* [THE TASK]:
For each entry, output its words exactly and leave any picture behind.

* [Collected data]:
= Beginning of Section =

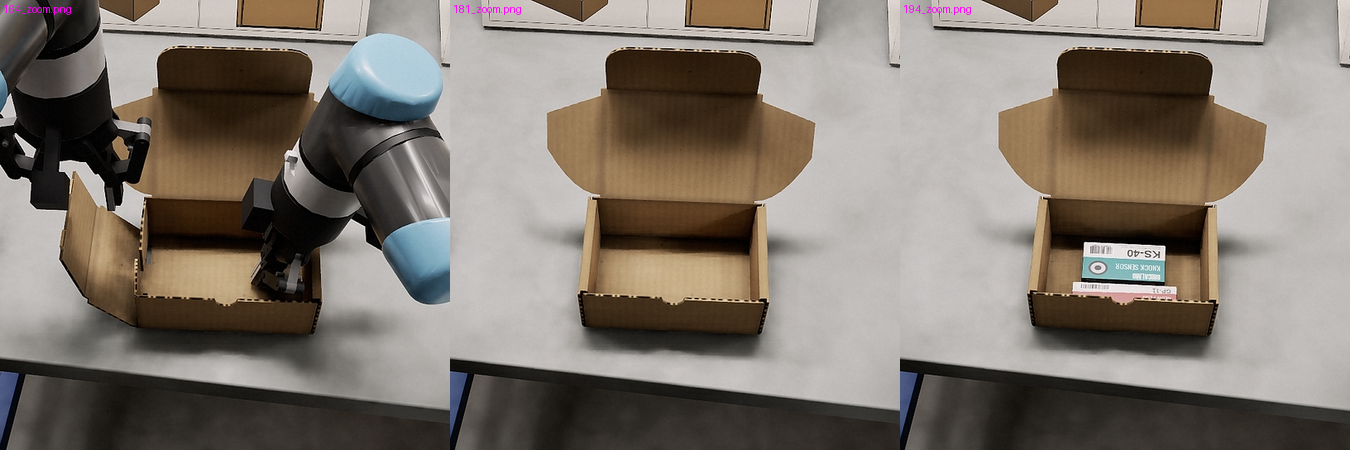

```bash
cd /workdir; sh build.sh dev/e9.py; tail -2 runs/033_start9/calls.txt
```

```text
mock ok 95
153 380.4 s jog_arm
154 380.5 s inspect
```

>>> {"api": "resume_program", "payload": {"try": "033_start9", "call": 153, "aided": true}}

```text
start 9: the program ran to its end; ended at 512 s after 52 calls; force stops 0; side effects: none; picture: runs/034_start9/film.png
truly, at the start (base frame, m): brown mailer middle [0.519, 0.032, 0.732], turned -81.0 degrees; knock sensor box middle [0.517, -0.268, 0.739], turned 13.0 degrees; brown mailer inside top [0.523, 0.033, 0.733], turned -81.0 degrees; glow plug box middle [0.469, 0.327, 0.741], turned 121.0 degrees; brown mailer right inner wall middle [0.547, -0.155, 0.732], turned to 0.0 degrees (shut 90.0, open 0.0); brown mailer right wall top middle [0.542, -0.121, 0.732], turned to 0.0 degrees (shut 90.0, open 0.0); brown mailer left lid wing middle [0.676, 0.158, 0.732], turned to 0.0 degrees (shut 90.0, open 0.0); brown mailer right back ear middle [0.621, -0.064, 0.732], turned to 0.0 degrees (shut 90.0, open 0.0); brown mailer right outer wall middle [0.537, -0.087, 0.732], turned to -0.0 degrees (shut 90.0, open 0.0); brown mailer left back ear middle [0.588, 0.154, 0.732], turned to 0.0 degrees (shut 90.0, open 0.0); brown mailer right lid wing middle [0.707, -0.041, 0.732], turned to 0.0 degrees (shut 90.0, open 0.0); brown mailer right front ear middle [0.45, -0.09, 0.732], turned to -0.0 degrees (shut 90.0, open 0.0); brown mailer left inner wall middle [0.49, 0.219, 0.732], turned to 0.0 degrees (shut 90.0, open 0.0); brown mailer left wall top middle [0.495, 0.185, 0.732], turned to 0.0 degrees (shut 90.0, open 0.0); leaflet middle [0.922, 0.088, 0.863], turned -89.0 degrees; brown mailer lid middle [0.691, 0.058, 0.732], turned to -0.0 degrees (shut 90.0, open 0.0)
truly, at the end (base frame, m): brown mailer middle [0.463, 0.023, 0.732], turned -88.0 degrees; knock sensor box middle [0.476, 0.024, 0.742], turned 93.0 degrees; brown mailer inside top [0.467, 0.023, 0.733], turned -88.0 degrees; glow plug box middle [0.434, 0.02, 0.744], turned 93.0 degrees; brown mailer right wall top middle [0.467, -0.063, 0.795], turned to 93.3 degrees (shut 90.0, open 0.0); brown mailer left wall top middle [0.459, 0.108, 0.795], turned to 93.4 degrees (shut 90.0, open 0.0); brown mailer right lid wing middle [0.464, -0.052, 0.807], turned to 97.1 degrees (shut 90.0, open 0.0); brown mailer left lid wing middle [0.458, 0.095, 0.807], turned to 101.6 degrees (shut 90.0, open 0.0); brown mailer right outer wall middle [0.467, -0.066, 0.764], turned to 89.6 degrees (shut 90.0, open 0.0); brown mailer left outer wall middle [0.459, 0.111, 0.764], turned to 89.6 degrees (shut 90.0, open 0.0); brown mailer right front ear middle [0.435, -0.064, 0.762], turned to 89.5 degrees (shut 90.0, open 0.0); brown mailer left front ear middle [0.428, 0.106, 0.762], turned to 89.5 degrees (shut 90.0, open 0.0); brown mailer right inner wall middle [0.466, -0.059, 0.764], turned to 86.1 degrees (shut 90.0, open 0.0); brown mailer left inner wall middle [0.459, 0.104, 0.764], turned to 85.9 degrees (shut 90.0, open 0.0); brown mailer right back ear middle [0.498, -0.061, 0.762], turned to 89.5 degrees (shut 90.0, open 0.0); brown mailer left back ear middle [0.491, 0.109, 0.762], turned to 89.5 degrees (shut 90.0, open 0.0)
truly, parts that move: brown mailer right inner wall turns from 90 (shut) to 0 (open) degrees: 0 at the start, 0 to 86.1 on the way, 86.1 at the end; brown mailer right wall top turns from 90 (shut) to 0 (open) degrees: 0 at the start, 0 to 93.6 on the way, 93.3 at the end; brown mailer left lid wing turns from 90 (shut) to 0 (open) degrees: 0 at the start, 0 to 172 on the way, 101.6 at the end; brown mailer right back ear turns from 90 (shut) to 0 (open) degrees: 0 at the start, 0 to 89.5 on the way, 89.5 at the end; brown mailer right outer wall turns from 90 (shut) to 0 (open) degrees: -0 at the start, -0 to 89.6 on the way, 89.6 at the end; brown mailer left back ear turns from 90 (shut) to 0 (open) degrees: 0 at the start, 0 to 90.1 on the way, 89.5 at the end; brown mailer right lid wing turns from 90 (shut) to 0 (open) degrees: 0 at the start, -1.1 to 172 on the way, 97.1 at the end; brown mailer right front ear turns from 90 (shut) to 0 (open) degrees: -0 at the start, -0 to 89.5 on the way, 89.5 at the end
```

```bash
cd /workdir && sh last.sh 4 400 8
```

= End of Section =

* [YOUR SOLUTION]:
```bash
cd /workdir; sh build.sh dev/e9.py; tail -2 runs/033_start9/calls.txt
```

```text
mock ok 95
153 380.4 s jog_arm
154 380.5 s inspect
```

>>> {"api": "resume_program", "payload": {"try": "033_start9", "call": 153, "aided": true}}

```text
start 9: the program ran to its end; ended at 512 s after 52 calls; force stops 0; side effects: none; picture: runs/034_start9/film.png
truly, at the start (base frame, m): brown mailer middle [0.519, 0.032, 0.732], turned -81.0 degrees; knock sensor box middle [0.517, -0.268, 0.739], turned 13.0 degrees; brown mailer inside top [0.523, 0.033, 0.733], turned -81.0 degrees; glow plug box middle [0.469, 0.327, 0.741], turned 121.0 degrees; brown mailer right inner wall middle [0.547, -0.155, 0.732], turned to 0.0 degrees (shut 90.0, open 0.0); brown mailer right wall top middle [0.542, -0.121, 0.732], turned to 0.0 degrees (shut 90.0, open 0.0); brown mailer left lid wing middle [0.676, 0.158, 0.732], turned to 0.0 degrees (shut 90.0, open 0.0); brown mailer right back ear middle [0.621, -0.064, 0.732], turned to 0.0 degrees (shut 90.0, open 0.0); brown mailer right outer wall middle [0.537, -0.087, 0.732], turned to -0.0 degrees (shut 90.0, open 0.0); brown mailer left back ear middle [0.588, 0.154, 0.732], turned to 0.0 degrees (shut 90.0, open 0.0); brown mailer right lid wing middle [0.707, -0.041, 0.732], turned to 0.0 degrees (shut 90.0, open 0.0); brown mailer right front ear middle [0.45, -0.09, 0.732], turned to -0.0 degrees (shut 90.0, open 0.0); brown mailer left inner wall middle [0.49, 0.219, 0.732], turned to 0.0 degrees (shut 90.0, open 0.0); brown mailer left wall top middle [0.495, 0.185, 0.732], turned to 0.0 degrees (shut 90.0, open 0.0); leaflet middle [0.922, 0.088, 0.863], turned -89.0 degrees; brown mailer lid middle [0.691, 0.058, 0.732], turned to -0.0 degrees (shut 90.0, open 0.0)
truly, at the end (base frame, m): brown mailer middle [0.463, 0.023, 0.732], turned -88.0 degrees; knock sensor box middle [0.476, 0.024, 0.742], turned 93.0 degrees; brown mailer inside top [0.467, 0.023, 0.733], turned -88.0 degrees; glow plug box middle [0.434, 0.02, 0.744], turned 93.0 degrees; brown mailer right wall top middle [0.467, -0.063, 0.795], turned to 93.3 degrees (shut 90.0, open 0.0); brown mailer left wall top middle [0.459, 0.108, 0.795], turned to 93.4 degrees (shut 90.0, open 0.0); brown mailer right lid wing middle [0.464, -0.052, 0.807], turned to 97.1 degrees (shut 90.0, open 0.0); brown mailer left lid wing middle [0.458, 0.095, 0.807], turned to 101.6 degrees (shut 90.0, open 0.0); brown mailer right outer wall middle [0.467, -0.066, 0.764], turned to 89.6 degrees (shut 90.0, open 0.0); brown mailer left outer wall middle [0.459, 0.111, 0.764], turned to 89.6 degrees (shut 90.0, open 0.0); brown mailer right front ear middle [0.435, -0.064, 0.762], turned to 89.5 degrees (shut 90.0, open 0.0); brown mailer left front ear middle [0.428, 0.106, 0.762], turned to 89.5 degrees (shut 90.0, open 0.0); brown mailer right inner wall middle [0.466, -0.059, 0.764], turned to 86.1 degrees (shut 90.0, open 0.0); brown mailer left inner wall middle [0.459, 0.104, 0.764], turned to 85.9 degrees (shut 90.0, open 0.0); brown mailer right back ear middle [0.498, -0.061, 0.762], turned to 89.5 degrees (shut 90.0, open 0.0); brown mailer left back ear middle [0.491, 0.109, 0.762], turned to 89.5 degrees (shut 90.0, open 0.0)
truly, parts that move: brown mailer right inner wall turns from 90 (shut) to 0 (open) degrees: 0 at the start, 0 to 86.1 on the way, 86.1 at the end; brown mailer right wall top turns from 90 (shut) to 0 (open) degrees: 0 at the start, 0 to 93.6 on the way, 93.3 at the end; brown mailer left lid wing turns from 90 (shut) to 0 (open) degrees: 0 at the start, 0 to 172 on the way, 101.6 at the end; brown mailer right back ear turns from 90 (shut) to 0 (open) degrees: 0 at the start, 0 to 89.5 on the way, 89.5 at the end; brown mailer right outer wall turns from 90 (shut) to 0 (open) degrees: -0 at the start, -0 to 89.6 on the way, 89.6 at the end; brown mailer left back ear turns from 90 (shut) to 0 (open) degrees: 0 at the start, 0 to 90.1 on the way, 89.5 at the end; brown mailer right lid wing turns from 90 (shut) to 0 (open) degrees: 0 at the start, -1.1 to 172 on the way, 97.1 at the end; brown mailer right front ear turns from 90 (shut) to 0 (open) degrees: -0 at the start, -0 to 89.5 on the way, 89.5 at the end
```

```bash
cd /workdir && sh last.sh 4 400 8
```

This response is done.